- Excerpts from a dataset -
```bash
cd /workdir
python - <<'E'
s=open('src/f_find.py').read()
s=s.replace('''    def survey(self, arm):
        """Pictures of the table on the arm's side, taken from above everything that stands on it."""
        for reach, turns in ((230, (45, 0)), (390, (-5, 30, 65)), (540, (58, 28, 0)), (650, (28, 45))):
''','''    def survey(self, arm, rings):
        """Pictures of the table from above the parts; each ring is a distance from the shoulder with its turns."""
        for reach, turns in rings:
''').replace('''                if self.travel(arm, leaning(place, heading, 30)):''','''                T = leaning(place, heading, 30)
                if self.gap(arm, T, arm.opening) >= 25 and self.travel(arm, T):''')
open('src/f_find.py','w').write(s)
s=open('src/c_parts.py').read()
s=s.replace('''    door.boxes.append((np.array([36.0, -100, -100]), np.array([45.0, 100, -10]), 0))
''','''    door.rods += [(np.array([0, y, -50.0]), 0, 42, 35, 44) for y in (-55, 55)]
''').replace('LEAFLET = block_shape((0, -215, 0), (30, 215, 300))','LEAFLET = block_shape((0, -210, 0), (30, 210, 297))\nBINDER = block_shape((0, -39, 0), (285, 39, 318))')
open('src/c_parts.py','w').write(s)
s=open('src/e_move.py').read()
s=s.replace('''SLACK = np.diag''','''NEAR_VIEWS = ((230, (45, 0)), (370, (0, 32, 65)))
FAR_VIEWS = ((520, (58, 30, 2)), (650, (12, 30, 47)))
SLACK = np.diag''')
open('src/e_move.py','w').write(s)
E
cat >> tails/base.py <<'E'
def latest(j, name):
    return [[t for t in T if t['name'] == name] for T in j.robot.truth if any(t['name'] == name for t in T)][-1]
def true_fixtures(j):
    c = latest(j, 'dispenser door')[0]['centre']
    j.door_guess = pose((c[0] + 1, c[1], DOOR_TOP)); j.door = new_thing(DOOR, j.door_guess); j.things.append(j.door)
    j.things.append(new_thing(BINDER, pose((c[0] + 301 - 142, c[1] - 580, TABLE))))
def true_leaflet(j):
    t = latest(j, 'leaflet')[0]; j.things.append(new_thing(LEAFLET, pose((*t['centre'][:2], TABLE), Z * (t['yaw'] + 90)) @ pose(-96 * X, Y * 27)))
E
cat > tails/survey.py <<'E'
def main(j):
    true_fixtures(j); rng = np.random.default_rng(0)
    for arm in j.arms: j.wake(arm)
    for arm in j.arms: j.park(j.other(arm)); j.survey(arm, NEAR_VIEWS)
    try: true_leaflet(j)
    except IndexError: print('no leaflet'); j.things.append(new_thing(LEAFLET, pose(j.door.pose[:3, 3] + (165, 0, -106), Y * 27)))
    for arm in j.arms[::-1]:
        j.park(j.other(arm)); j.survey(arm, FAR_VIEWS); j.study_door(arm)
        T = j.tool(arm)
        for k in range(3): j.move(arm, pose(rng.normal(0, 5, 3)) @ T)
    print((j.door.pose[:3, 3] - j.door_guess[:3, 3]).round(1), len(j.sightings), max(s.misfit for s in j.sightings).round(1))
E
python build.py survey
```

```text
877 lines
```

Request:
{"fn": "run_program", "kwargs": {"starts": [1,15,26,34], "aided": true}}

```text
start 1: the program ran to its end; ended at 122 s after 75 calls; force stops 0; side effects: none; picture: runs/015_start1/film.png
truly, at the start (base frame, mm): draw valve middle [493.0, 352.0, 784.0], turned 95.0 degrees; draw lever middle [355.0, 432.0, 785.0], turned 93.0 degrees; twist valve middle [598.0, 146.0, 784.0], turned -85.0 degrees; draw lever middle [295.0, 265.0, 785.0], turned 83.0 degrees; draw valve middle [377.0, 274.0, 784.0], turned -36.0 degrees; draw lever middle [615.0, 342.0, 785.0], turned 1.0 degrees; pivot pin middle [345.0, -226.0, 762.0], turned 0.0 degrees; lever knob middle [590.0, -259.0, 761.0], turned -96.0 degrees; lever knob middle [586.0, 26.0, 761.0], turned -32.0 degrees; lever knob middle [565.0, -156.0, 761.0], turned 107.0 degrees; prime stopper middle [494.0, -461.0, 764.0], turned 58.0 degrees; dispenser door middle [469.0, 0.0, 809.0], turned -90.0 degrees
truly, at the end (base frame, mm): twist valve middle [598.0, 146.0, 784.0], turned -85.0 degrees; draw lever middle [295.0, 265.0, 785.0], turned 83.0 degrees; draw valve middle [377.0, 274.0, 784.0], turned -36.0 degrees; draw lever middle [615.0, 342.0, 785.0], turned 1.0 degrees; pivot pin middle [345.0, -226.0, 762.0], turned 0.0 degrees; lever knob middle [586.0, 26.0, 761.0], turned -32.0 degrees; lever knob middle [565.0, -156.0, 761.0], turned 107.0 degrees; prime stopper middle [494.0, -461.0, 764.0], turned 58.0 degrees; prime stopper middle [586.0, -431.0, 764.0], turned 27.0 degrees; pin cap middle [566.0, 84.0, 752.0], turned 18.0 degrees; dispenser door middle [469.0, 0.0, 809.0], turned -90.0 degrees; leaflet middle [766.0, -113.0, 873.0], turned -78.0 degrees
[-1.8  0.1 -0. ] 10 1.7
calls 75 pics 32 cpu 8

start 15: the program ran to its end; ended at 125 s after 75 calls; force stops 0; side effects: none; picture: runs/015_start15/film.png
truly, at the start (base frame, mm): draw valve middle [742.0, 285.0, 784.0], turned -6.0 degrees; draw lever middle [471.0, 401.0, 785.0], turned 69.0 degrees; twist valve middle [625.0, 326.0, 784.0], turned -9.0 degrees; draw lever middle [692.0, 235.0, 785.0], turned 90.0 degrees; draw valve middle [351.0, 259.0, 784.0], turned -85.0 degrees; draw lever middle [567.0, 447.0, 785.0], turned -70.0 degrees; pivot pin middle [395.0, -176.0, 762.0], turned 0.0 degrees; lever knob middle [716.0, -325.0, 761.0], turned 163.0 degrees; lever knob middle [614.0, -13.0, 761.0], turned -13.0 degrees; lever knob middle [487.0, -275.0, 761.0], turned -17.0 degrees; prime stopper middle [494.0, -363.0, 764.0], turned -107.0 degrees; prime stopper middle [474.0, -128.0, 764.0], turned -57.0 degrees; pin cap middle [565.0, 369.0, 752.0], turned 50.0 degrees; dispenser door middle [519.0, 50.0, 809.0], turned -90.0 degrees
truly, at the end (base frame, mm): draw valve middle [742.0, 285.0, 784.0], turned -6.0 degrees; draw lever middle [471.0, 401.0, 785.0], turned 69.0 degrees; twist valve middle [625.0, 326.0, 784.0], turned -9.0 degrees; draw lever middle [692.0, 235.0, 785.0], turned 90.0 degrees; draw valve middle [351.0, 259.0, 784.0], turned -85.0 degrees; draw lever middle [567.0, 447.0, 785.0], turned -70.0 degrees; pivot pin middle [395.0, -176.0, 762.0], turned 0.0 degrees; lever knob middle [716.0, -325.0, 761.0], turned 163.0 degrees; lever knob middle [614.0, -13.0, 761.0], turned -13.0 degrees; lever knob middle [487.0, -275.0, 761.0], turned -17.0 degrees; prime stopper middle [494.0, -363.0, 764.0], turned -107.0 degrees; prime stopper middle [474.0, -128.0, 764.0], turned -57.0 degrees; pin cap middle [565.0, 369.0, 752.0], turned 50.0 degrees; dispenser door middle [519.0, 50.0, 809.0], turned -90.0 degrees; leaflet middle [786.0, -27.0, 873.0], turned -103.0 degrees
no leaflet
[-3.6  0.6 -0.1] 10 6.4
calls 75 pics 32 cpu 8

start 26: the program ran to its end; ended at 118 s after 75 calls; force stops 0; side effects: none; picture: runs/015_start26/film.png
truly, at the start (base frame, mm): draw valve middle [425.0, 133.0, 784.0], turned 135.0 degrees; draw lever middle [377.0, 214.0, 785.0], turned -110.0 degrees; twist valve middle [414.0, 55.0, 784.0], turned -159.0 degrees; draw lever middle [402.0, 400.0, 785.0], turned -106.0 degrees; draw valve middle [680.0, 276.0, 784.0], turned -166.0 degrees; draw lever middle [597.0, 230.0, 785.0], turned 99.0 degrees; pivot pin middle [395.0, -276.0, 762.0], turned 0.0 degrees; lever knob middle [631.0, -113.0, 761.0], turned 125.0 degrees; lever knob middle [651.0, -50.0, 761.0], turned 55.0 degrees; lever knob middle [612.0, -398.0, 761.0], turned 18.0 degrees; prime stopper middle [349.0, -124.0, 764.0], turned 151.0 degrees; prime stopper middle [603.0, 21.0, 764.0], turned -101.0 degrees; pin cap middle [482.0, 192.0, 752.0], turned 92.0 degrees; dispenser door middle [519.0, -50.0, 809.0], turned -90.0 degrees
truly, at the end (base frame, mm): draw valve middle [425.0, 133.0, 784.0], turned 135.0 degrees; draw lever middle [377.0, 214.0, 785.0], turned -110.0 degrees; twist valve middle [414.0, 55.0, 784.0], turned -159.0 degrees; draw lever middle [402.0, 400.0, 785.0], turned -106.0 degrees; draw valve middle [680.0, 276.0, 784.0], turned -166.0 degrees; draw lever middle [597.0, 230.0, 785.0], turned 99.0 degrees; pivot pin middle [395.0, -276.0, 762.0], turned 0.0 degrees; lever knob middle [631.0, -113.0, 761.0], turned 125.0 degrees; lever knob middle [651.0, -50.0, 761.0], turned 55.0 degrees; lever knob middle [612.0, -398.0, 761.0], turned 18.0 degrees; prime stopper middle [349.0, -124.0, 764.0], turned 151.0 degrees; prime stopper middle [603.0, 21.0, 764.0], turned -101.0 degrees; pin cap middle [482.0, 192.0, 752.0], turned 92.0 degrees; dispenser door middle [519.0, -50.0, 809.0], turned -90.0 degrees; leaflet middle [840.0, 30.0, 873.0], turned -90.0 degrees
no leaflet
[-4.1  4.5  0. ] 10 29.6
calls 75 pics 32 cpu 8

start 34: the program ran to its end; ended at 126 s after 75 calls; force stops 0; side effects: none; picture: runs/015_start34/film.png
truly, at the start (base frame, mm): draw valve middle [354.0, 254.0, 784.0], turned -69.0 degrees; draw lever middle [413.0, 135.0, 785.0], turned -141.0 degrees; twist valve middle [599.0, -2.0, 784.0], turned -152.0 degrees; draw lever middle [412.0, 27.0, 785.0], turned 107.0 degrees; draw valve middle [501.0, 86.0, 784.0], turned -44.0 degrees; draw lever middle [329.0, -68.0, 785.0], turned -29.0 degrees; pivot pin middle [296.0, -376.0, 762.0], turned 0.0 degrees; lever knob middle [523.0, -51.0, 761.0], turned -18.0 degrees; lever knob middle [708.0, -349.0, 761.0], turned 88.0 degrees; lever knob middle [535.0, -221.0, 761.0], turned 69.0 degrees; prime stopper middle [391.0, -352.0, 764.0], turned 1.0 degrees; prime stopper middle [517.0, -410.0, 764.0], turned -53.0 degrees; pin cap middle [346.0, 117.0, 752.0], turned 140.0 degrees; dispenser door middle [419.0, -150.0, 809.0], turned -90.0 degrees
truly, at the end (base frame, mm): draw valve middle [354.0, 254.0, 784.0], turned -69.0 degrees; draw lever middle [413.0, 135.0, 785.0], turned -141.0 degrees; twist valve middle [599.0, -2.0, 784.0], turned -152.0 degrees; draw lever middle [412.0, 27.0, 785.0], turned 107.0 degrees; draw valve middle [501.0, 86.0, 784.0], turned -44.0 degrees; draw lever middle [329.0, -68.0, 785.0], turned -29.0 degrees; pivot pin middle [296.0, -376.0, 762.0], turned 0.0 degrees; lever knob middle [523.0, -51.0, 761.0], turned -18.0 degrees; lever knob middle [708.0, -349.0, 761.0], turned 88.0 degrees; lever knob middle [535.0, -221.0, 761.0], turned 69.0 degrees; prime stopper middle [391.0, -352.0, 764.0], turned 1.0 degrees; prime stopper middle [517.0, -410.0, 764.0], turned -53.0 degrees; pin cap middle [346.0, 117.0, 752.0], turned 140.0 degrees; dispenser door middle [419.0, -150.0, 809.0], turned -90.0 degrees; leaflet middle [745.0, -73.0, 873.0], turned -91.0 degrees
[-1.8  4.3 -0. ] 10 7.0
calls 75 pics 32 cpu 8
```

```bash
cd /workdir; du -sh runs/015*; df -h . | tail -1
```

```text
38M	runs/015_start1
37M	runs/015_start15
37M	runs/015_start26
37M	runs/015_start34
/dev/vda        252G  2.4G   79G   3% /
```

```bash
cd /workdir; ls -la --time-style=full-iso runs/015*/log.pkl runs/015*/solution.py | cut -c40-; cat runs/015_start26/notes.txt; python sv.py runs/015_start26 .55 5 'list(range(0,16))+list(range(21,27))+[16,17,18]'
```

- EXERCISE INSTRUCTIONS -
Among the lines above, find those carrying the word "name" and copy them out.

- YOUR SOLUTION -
def latest(j, name):
    return [[t for t in T if t['name'] == name] for T in j.robot.truth if any(t['name'] == name for t in T)][-1]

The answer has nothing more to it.